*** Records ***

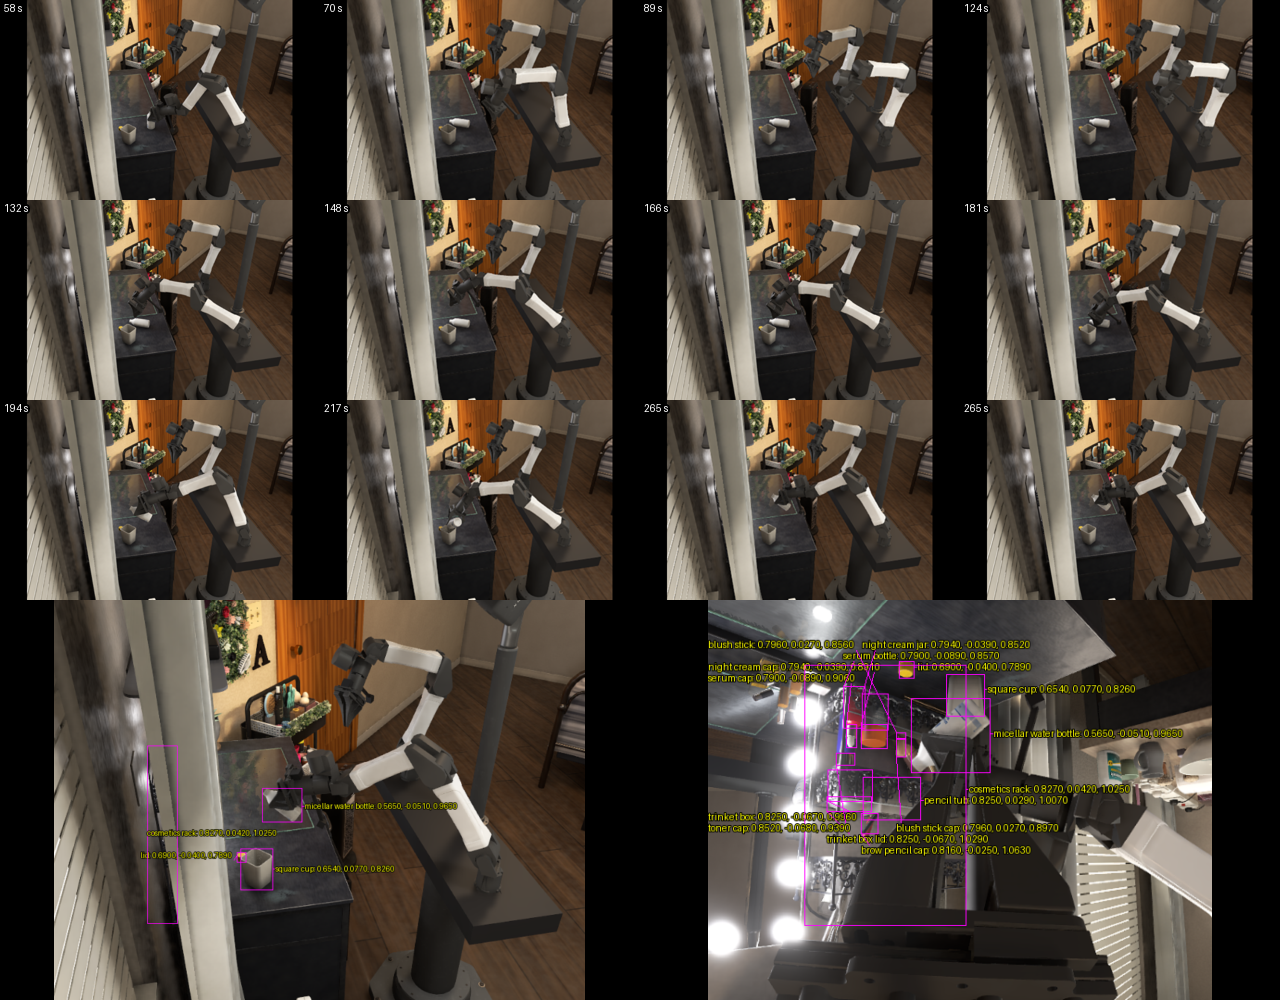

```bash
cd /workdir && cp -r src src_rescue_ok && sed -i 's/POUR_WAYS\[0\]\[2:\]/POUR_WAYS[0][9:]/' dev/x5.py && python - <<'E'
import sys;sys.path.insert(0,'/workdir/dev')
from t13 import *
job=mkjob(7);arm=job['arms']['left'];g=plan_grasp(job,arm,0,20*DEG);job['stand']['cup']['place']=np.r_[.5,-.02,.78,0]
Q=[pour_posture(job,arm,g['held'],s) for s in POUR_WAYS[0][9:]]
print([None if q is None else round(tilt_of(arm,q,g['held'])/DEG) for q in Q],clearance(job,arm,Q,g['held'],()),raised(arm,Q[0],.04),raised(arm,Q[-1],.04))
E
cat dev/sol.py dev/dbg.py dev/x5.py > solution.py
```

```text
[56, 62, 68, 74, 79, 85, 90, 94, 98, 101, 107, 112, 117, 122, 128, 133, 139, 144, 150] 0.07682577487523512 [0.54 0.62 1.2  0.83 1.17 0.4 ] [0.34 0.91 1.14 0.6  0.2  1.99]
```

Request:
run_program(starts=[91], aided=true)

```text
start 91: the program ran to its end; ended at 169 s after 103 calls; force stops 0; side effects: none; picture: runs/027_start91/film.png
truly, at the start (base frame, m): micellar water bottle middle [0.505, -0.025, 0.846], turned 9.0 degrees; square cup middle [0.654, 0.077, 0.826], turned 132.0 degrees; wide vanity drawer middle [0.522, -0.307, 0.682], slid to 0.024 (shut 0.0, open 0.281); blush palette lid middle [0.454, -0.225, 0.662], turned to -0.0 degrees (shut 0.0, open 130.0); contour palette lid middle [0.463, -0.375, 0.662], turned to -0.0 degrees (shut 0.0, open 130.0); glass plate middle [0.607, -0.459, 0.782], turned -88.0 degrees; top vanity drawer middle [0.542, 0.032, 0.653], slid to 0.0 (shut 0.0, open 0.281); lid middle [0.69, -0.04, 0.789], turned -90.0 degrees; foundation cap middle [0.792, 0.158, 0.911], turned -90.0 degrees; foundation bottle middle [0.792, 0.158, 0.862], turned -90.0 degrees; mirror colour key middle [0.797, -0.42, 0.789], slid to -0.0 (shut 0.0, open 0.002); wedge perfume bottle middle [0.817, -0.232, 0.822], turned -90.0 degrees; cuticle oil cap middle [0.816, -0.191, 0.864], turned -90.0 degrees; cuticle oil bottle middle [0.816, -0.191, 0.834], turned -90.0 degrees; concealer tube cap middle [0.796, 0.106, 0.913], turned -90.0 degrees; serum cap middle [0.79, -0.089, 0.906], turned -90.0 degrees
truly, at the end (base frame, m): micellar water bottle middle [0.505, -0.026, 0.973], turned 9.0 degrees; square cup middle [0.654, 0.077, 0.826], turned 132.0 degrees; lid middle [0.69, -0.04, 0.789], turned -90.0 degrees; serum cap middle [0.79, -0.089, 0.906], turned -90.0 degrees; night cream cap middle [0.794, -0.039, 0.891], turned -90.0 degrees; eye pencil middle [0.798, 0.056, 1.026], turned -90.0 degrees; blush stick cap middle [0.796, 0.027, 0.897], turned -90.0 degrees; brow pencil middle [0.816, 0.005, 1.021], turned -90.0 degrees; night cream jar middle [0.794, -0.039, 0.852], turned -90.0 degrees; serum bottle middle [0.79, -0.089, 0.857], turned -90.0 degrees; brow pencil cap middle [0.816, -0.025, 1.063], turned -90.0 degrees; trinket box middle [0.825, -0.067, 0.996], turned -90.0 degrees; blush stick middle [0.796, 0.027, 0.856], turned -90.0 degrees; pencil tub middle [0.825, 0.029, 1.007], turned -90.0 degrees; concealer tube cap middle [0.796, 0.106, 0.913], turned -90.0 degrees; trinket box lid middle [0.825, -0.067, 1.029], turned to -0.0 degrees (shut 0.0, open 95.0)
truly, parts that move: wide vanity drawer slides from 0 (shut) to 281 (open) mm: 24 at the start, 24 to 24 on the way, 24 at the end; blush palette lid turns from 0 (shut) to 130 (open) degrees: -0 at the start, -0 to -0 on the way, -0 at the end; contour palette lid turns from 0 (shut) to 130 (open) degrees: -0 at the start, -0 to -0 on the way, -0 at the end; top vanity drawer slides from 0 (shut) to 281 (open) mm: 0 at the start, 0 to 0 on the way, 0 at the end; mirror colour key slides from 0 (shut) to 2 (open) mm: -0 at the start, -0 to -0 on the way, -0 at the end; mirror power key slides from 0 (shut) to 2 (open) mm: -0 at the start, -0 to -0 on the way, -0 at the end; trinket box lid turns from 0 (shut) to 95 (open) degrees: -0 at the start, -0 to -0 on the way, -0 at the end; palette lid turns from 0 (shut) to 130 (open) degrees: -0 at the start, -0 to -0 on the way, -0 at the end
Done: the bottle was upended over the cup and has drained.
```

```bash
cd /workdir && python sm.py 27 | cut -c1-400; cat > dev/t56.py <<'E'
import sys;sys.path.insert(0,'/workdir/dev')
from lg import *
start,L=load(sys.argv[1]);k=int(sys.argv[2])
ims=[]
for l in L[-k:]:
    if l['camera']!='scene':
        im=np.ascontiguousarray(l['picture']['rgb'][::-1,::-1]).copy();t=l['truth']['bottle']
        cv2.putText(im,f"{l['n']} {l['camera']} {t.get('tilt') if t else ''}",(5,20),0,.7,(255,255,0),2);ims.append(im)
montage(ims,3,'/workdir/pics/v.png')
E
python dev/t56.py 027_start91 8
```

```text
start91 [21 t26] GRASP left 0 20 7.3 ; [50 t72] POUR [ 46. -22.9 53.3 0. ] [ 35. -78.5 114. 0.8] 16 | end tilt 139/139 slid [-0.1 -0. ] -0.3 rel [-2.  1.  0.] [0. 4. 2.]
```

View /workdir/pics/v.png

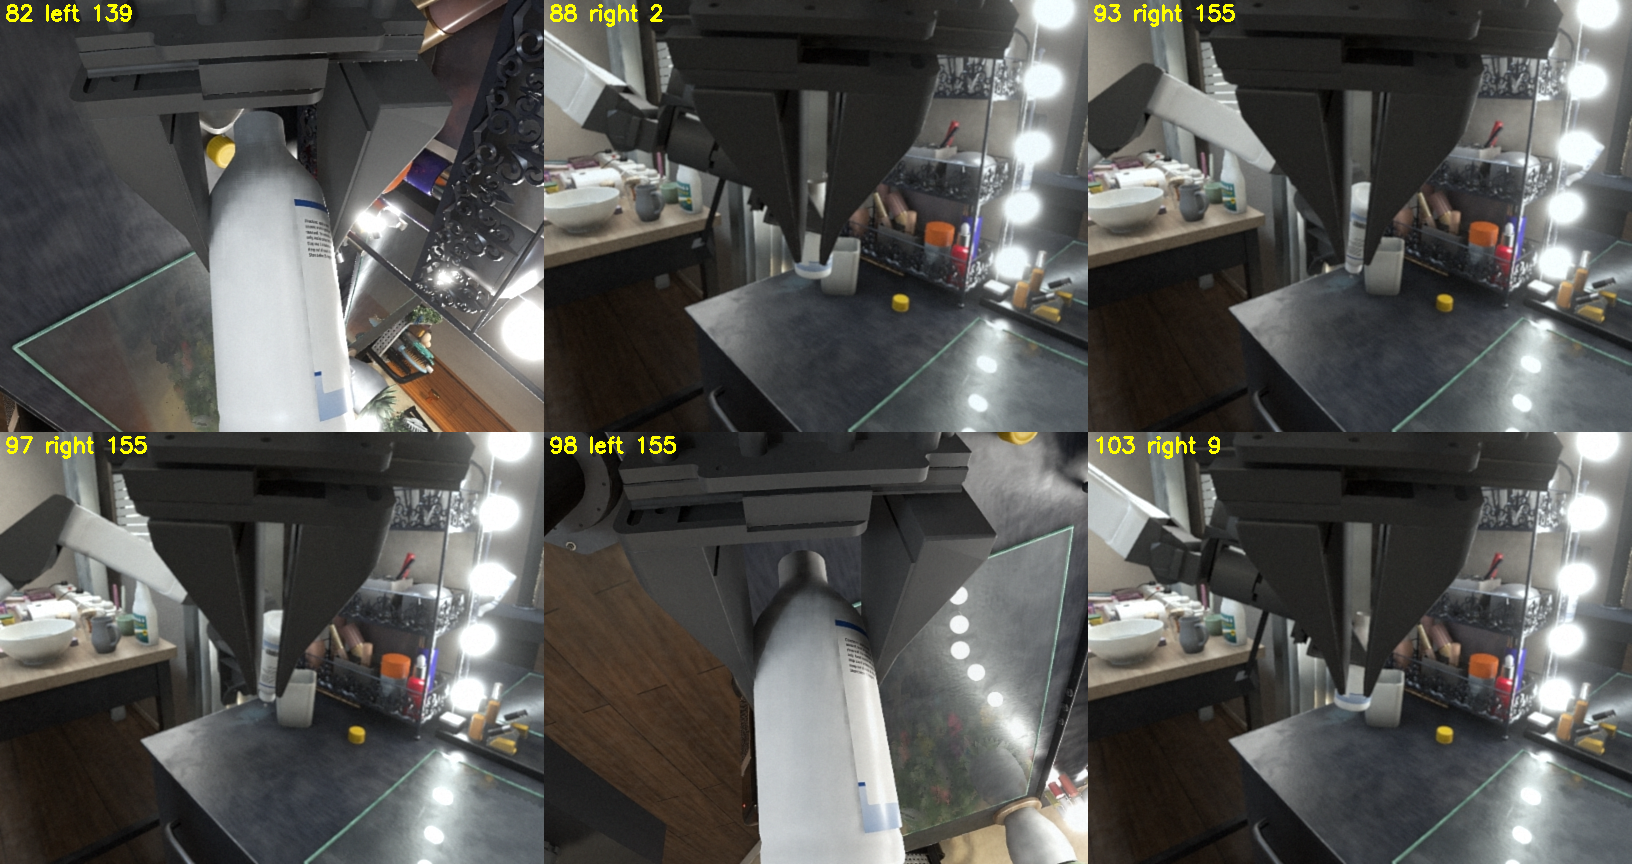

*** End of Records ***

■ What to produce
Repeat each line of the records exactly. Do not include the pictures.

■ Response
```bash
cd /workdir && cp -r src src_rescue_ok && sed -i 's/POUR_WAYS\[0\]\[2:\]/POUR_WAYS[0][9:]/' dev/x5.py && python - <<'E'
import sys;sys.path.insert(0,'/workdir/dev')
from t13 import *
job=mkjob(7);arm=job['arms']['left'];g=plan_grasp(job,arm,0,20*DEG);job['stand']['cup']['place']=np.r_[.5,-.02,.78,0]
Q=[pour_posture(job,arm,g['held'],s) for s in POUR_WAYS[0][9:]]
print([None if q is None else round(tilt_of(arm,q,g['held'])/DEG) for q in Q],clearance(job,arm,Q,g['held'],()),raised(arm,Q[0],.04),raised(arm,Q[-1],.04))
E
cat dev/sol.py dev/dbg.py dev/x5.py > solution.py
```

```text
[56, 62, 68, 74, 79, 85, 90, 94, 98, 101, 107, 112, 117, 122, 128, 133, 139, 144, 150] 0.07682577487523512 [0.54 0.62 1.2  0.83 1.17 0.4 ] [0.34 0.91 1.14 0.6  0.2  1.99]
```

Request:
run_program(starts=[91], aided=true)

```text
start 91: the program ran to its end; ended at 169 s after 103 calls; force stops 0; side effects: none; picture: runs/027_start91/film.png
truly, at the start (base frame, m): micellar water bottle middle [0.505, -0.025, 0.846], turned 9.0 degrees; square cup middle [0.654, 0.077, 0.826], turned 132.0 degrees; wide vanity drawer middle [0.522, -0.307, 0.682], slid to 0.024 (shut 0.0, open 0.281); blush palette lid middle [0.454, -0.225, 0.662], turned to -0.0 degrees (shut 0.0, open 130.0); contour palette lid middle [0.463, -0.375, 0.662], turned to -0.0 degrees (shut 0.0, open 130.0); glass plate middle [0.607, -0.459, 0.782], turned -88.0 degrees; top vanity drawer middle [0.542, 0.032, 0.653], slid to 0.0 (shut 0.0, open 0.281); lid middle [0.69, -0.04, 0.789], turned -90.0 degrees; foundation cap middle [0.792, 0.158, 0.911], turned -90.0 degrees; foundation bottle middle [0.792, 0.158, 0.862], turned -90.0 degrees; mirror colour key middle [0.797, -0.42, 0.789], slid to -0.0 (shut 0.0, open 0.002); wedge perfume bottle middle [0.817, -0.232, 0.822], turned -90.0 degrees; cuticle oil cap middle [0.816, -0.191, 0.864], turned -90.0 degrees; cuticle oil bottle middle [0.816, -0.191, 0.834], turned -90.0 degrees; concealer tube cap middle [0.796, 0.106, 0.913], turned -90.0 degrees; serum cap middle [0.79, -0.089, 0.906], turned -90.0 degrees
truly, at the end (base frame, m): micellar water bottle middle [0.505, -0.026, 0.973], turned 9.0 degrees; square cup middle [0.654, 0.077, 0.826], turned 132.0 degrees; lid middle [0.69, -0.04, 0.789], turned -90.0 degrees; serum cap middle [0.79, -0.089, 0.906], turned -90.0 degrees; night cream cap middle [0.794, -0.039, 0.891], turned -90.0 degrees; eye pencil middle [0.798, 0.056, 1.026], turned -90.0 degrees; blush stick cap middle [0.796, 0.027, 0.897], turned -90.0 degrees; brow pencil middle [0.816, 0.005, 1.021], turned -90.0 degrees; night cream jar middle [0.794, -0.039, 0.852], turned -90.0 degrees; serum bottle middle [0.79, -0.089, 0.857], turned -90.0 degrees; brow pencil cap middle [0.816, -0.025, 1.063], turned -90.0 degrees; trinket box middle [0.825, -0.067, 0.996], turned -90.0 degrees; blush stick middle [0.796, 0.027, 0.856], turned -90.0 degrees; pencil tub middle [0.825, 0.029, 1.007], turned -90.0 degrees; concealer tube cap middle [0.796, 0.106, 0.913], turned -90.0 degrees; trinket box lid middle [0.825, -0.067, 1.029], turned to -0.0 degrees (shut 0.0, open 95.0)
truly, parts that move: wide vanity drawer slides from 0 (shut) to 281 (open) mm: 24 at the start, 24 to 24 on the way, 24 at the end; blush palette lid turns from 0 (shut) to 130 (open) degrees: -0 at the start, -0 to -0 on the way, -0 at the end; contour palette lid turns from 0 (shut) to 130 (open) degrees: -0 at the start, -0 to -0 on the way, -0 at the end; top vanity drawer slides from 0 (shut) to 281 (open) mm: 0 at the start, 0 to 0 on the way, 0 at the end; mirror colour key slides from 0 (shut) to 2 (open) mm: -0 at the start, -0 to -0 on the way, -0 at the end; mirror power key slides from 0 (shut) to 2 (open) mm: -0 at the start, -0 to -0 on the way, -0 at the end; trinket box lid turns from 0 (shut) to 95 (open) degrees: -0 at the start, -0 to -0 on the way, -0 at the end; palette lid turns from 0 (shut) to 130 (open) degrees: -0 at the start, -0 to -0 on the way, -0 at the end
Done: the bottle was upended over the cup and has drained.
```

```bash
cd /workdir && python sm.py 27 | cut -c1-400; cat > dev/t56.py <<'E'
import sys;sys.path.insert(0,'/workdir/dev')
from lg import *
start,L=load(sys.argv[1]);k=int(sys.argv[2])
ims=[]
for l in L[-k:]:
    if l['camera']!='scene':
        im=np.ascontiguousarray(l['picture']['rgb'][::-1,::-1]).copy();t=l['truth']['bottle']
        cv2.putText(im,f"{l['n']} {l['camera']} {t.get('tilt') if t else ''}",(5,20),0,.7,(255,255,0),2);ims.append(im)
montage(ims,3,'/workdir/pics/v.png')
E
python dev/t56.py 027_start91 8
```

```text
start91 [21 t26] GRASP left 0 20 7.3 ; [50 t72] POUR [ 46. -22.9 53.3 0. ] [ 35. -78.5 114. 0.8] 16 | end tilt 139/139 slid [-0.1 -0. ] -0.3 rel [-2.  1.  0.] [0. 4. 2.]
```

View /workdir/pics/v.png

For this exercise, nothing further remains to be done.